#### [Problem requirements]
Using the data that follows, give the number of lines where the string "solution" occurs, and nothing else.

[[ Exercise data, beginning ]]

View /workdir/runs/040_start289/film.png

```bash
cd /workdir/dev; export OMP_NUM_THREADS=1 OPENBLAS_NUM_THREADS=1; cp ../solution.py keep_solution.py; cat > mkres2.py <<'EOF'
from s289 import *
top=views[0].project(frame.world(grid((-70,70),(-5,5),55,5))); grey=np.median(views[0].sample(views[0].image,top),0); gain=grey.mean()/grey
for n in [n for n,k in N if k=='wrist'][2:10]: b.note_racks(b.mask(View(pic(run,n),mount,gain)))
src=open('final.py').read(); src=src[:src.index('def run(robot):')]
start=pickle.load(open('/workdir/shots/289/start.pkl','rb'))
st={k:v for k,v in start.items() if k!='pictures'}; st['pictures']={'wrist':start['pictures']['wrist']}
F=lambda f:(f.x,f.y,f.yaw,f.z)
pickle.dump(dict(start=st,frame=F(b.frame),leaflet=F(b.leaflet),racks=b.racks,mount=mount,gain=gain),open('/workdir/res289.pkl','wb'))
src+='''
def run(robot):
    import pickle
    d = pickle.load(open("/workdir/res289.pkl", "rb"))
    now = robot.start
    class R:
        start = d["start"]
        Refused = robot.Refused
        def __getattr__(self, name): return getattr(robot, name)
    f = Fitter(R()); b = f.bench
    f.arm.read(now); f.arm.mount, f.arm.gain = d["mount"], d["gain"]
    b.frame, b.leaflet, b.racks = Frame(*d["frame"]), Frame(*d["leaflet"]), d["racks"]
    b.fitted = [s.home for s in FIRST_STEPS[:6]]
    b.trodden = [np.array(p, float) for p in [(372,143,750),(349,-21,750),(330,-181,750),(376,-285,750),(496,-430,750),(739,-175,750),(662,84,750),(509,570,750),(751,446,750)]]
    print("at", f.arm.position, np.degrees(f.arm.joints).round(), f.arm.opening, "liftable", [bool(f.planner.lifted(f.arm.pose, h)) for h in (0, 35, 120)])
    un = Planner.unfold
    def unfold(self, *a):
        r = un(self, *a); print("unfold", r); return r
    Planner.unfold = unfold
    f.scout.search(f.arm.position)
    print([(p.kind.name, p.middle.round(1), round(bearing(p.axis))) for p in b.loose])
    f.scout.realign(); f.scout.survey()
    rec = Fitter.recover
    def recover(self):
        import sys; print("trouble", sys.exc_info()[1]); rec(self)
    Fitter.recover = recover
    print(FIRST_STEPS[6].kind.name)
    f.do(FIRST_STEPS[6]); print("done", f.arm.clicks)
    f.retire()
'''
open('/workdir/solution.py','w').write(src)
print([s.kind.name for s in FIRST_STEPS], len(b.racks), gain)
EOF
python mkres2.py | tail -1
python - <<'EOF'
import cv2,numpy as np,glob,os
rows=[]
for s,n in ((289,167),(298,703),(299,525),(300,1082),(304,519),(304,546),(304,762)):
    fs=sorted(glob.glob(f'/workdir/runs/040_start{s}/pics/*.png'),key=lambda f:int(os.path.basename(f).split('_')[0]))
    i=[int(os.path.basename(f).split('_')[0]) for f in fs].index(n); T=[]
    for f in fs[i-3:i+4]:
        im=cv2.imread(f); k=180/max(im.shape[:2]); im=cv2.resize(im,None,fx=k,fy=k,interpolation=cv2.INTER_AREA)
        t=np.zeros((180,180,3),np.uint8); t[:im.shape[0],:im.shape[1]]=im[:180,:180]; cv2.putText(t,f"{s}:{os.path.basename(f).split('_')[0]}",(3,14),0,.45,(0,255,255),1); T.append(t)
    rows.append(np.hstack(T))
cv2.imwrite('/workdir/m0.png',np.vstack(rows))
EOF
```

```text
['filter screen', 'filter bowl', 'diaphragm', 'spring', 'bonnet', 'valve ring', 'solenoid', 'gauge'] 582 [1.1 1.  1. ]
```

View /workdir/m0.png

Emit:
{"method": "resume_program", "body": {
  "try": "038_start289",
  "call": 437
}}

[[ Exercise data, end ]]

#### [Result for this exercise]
2